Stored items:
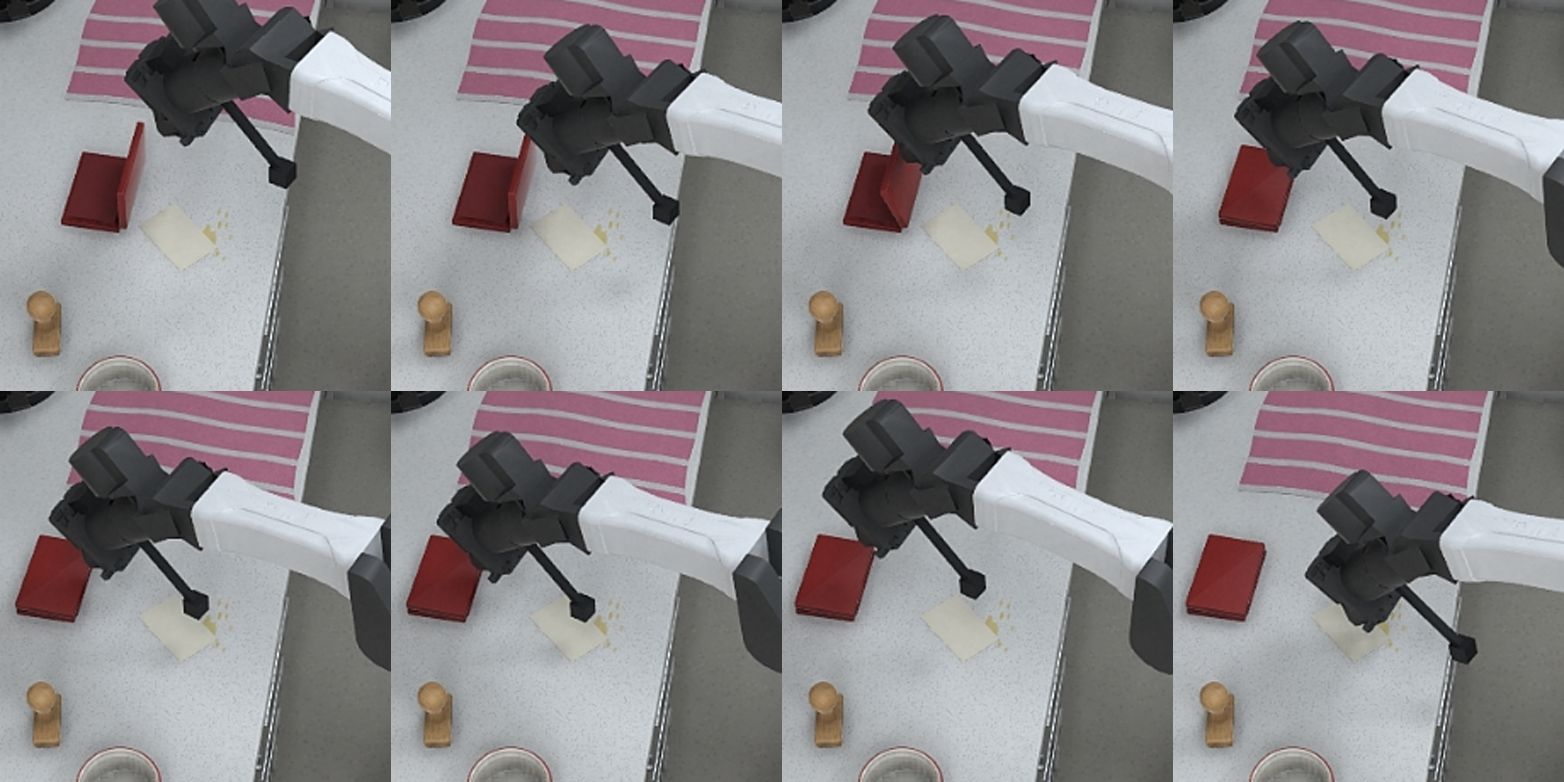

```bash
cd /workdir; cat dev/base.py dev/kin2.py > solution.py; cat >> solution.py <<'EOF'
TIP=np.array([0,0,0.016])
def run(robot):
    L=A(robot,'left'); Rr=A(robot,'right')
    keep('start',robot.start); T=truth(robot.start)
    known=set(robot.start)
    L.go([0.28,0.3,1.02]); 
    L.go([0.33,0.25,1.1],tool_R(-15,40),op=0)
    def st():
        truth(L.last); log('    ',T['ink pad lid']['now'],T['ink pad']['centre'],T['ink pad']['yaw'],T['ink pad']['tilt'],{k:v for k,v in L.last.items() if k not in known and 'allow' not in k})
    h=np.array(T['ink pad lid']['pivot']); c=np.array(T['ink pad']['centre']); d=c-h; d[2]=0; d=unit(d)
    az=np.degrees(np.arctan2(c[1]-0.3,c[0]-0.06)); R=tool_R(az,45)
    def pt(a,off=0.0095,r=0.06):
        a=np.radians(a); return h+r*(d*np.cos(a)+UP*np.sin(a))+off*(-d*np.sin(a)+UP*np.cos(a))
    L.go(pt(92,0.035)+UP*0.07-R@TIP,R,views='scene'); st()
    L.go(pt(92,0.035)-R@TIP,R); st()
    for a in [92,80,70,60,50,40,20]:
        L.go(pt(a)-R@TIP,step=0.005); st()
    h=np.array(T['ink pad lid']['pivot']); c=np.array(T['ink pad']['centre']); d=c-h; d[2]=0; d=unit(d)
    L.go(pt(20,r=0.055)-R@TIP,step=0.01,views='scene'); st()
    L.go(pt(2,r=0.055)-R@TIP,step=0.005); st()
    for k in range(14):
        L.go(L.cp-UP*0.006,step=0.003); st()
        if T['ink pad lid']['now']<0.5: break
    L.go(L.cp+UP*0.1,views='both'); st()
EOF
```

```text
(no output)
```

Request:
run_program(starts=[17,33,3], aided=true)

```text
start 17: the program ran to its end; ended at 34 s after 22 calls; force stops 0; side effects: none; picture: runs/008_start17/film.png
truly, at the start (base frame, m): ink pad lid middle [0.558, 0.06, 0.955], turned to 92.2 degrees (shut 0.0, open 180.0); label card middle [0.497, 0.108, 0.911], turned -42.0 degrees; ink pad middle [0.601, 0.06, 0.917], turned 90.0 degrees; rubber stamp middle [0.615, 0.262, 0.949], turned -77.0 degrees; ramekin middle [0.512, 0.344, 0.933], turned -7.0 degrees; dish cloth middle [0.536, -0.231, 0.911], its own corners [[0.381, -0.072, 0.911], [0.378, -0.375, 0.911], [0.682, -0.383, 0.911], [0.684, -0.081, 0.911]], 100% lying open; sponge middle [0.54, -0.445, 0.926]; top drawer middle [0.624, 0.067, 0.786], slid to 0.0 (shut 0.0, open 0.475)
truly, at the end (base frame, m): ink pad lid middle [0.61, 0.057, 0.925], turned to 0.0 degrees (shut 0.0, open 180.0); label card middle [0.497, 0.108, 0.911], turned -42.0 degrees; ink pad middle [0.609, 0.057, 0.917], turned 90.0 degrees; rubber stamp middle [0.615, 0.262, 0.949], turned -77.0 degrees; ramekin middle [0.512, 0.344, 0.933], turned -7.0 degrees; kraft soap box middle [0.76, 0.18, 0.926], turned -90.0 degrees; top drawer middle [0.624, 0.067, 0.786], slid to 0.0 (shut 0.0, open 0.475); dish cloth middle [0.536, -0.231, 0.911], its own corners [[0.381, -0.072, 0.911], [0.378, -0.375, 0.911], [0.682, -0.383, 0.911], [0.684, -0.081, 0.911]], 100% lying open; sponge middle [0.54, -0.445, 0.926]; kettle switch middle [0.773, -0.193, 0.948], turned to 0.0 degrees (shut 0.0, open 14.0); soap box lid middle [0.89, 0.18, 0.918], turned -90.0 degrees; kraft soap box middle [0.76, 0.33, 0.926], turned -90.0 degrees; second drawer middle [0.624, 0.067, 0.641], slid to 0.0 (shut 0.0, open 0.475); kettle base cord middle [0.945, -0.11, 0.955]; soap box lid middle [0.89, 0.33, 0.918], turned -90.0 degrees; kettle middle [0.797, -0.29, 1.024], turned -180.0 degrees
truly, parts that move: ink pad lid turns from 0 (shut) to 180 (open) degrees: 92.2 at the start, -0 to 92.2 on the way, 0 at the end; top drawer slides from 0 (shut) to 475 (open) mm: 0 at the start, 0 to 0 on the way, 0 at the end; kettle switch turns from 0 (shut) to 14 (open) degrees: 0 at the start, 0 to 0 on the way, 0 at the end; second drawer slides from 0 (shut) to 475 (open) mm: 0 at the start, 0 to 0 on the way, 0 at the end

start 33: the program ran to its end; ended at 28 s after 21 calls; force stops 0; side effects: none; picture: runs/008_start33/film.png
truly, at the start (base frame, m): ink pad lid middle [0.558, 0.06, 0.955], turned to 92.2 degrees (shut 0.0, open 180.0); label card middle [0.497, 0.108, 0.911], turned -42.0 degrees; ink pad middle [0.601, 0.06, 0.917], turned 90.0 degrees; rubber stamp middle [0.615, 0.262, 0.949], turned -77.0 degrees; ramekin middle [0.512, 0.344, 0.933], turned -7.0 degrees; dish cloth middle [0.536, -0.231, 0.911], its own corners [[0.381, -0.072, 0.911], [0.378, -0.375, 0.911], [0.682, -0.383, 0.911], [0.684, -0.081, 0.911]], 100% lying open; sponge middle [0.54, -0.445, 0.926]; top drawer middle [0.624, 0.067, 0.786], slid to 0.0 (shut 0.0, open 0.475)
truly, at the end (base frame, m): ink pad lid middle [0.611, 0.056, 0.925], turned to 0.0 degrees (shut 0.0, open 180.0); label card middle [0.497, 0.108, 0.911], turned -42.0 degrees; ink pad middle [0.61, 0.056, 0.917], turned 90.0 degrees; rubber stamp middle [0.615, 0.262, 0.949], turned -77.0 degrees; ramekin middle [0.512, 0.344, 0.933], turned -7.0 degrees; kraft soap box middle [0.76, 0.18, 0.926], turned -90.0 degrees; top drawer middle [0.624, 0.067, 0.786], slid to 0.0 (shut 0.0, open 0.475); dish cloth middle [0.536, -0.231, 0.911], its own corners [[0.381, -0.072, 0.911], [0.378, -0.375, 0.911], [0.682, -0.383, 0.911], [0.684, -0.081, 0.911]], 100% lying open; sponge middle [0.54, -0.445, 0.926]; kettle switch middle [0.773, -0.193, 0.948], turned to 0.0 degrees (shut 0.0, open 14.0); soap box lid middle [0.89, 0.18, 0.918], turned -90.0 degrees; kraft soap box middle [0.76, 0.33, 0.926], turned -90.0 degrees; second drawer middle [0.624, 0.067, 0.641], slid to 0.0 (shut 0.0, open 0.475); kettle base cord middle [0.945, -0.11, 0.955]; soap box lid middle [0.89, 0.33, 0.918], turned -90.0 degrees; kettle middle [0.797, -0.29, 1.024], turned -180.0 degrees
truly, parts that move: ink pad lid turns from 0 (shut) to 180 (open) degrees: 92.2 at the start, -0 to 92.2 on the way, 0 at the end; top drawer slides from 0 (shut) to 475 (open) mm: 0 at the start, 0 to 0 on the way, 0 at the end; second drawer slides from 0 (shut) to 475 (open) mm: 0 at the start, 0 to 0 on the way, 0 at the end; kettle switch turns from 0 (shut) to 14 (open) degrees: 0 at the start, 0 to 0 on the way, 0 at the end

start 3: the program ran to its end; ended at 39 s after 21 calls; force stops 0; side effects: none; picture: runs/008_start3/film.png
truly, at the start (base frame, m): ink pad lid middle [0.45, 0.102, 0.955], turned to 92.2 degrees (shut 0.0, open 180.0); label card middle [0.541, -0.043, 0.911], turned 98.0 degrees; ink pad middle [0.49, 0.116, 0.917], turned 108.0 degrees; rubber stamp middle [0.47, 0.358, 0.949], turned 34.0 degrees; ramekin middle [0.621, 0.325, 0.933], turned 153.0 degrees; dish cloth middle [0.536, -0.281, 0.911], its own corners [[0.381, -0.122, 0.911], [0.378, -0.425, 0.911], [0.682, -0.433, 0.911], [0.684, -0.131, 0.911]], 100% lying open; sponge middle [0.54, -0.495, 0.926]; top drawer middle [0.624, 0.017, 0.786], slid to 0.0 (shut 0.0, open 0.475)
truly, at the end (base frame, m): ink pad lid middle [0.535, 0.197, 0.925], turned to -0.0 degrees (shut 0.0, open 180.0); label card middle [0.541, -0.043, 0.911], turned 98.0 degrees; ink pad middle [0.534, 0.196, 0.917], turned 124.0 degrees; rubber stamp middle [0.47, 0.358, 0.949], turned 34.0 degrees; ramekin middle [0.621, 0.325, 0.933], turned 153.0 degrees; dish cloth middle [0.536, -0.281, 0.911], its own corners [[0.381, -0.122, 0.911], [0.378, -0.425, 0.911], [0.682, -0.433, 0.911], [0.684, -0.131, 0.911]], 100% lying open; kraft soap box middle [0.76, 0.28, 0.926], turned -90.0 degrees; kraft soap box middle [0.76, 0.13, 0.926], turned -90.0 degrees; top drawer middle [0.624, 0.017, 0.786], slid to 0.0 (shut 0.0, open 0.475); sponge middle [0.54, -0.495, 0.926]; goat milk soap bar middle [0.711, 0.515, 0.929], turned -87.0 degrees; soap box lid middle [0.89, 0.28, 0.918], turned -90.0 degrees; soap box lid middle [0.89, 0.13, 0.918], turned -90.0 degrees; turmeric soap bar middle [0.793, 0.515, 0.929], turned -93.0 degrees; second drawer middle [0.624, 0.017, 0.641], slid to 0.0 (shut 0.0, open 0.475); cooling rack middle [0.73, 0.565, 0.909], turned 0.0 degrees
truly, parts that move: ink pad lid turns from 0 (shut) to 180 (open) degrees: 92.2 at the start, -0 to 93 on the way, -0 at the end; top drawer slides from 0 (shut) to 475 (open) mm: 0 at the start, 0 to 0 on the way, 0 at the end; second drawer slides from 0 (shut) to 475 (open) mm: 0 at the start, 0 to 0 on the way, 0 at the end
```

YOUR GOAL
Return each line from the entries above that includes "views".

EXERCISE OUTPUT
    L.go(pt(92,0.035)+UP*0.07-R@TIP,R,views='scene'); st()
    L.go(pt(20,r=0.055)-R@TIP,step=0.01,views='scene'); st()
    L.go(L.cp+UP*0.1,views='both'); st()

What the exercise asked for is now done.